Şimdi ise milli irade kendi için ölenlerin çocuklarına yönetim erkini teslim etti. İşte bu durumu birileri hazmedemiyor milletin makamlarını milletin tercih ettiklerinin yönetmesini kabul edemiyorlar.

Vatan için ölmesini bilenler ve onların evlatları Vatanı yönetmeye başlayınca bunu kabullenemiyorlar. Mücadele devam ediyor rahmetli Ninem derdi ki, “Ey oğul sen sanır mısın ki, Habil ile Kabil öldü. Onlar yaşıyor” Habil ile Kabil, Yezit ile Hüseyin arasındaki mücadele devam ediyor, bu kavga devam ediyor. Bu kavganın neresinde yer alındığıdır önemli olan. Dünya yeniden şekillenirken, bize saha kenarında dur veya masa da menü ol diyorlar. Bunu istiyorlar. Fakat Allah razı olsun, Sayın Cumhurbaşkanımız “Yok öyle şey ben sahanın içinde olurum masa da etrafında oturan olurum, masa da menüyü isteyen olurum" dedi.

-Bu arada Ülkücü milliyetçi camiada hareketin temsilcisi tartışmaları devam ediyor. Bu yöndeki değerlendirmeniz nedir? Ülkücü camia bedel ödemiş bir camiadır.

YALÇIN TOPÇU: Ülkücülerin Siyasi Partisi MHP’sidir.

Genel Başkanı ise Sayın Devlet Bahçeli Bey’dir.
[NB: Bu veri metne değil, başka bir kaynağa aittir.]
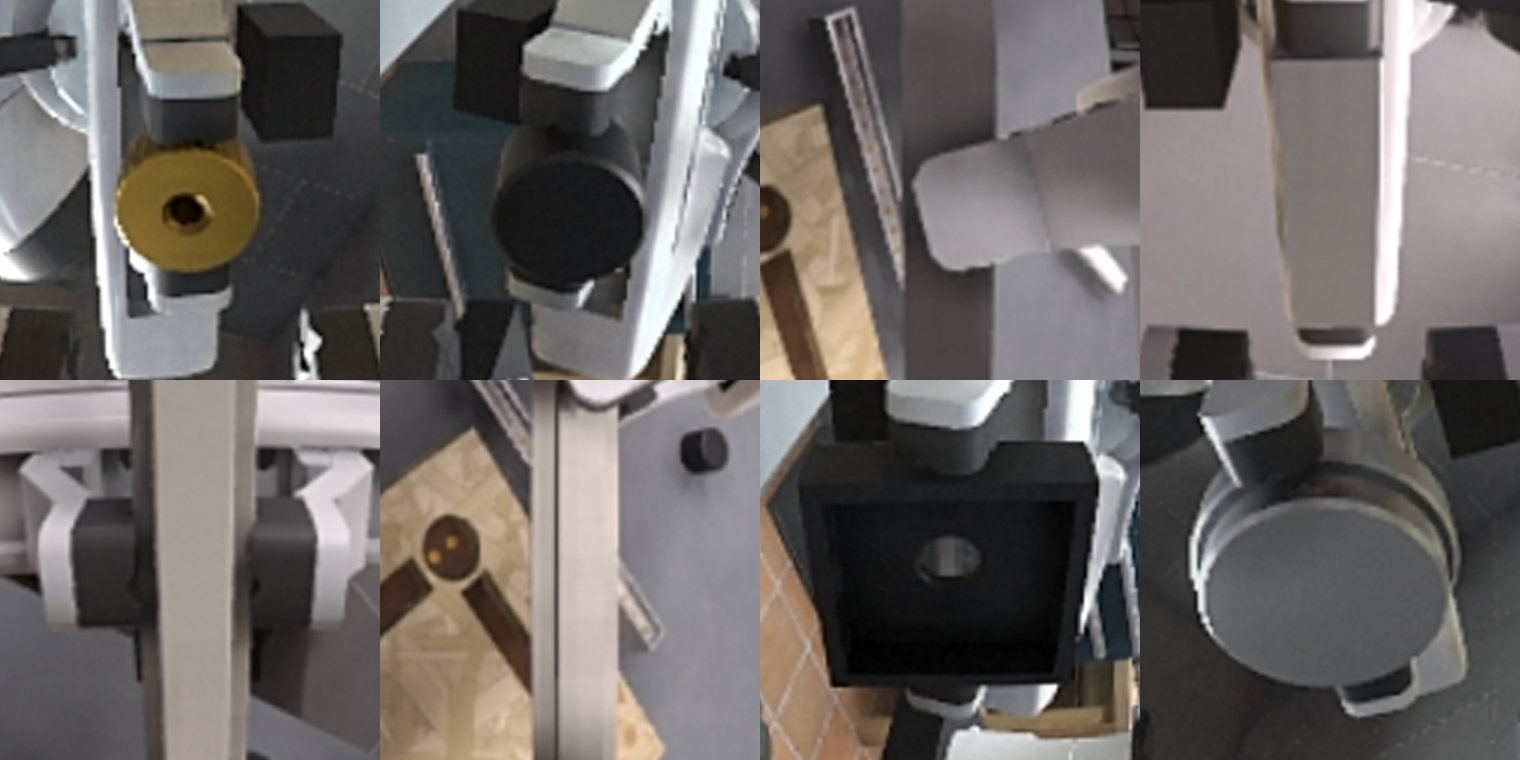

MHP’nin ve sayın Genel Başkanı Devlet Bey’in varlığı ülke millet açısından sıkıntılı geçen bu dönem için daha da anlamlı.

Ülkücüler geçmişte de bugün de her zaman vatan, millet için vardır.

Kahir ekseriyet ülkücünün siyasal adresi MHP’si de bugün Milletimizin istiklali, ikbali bizim için esastır dediği için malum çevrelerin hedefi haline gelmiştir.

-Son olarak Hasan Celal Güzel ismi ne anlatıyor size?

YALÇIN TOPÇU: Mekânı cennet olsun. Celaliyle, cemaliyle ‘güzel’ bir adamdı. Tek derdi memleketti, milletti, din-i mübindi. Cömertti, dürüsttü, cesurdu, vatanperverdi, milliyetperverdi, aydın-münevver bir şahsiyetti. Ömrü mücadeleyle geçti. İstikamet sahibi ve sahici bir mücadele adamıydı. Yakın görüşürdük. En son yaklaşık iki yıl önce birlikte hac farizasını yerine getirmiştik. Ani vefatı hepimizi pek tabi üzdü. Çünkü o hastalık nedir bilmez hasta yatağında dahi memleketi, milleti düşünürdü. Hem siyaset hayatımızda, hem fikir hayatımızda hem de mücadele dünyamızda silinmez izler bıraktı. Milletimizin başı sağ olsun. Allah rahmet eylesin, cennetiyle mükâfatlandırsın. Şahidiz, güzel adamdı.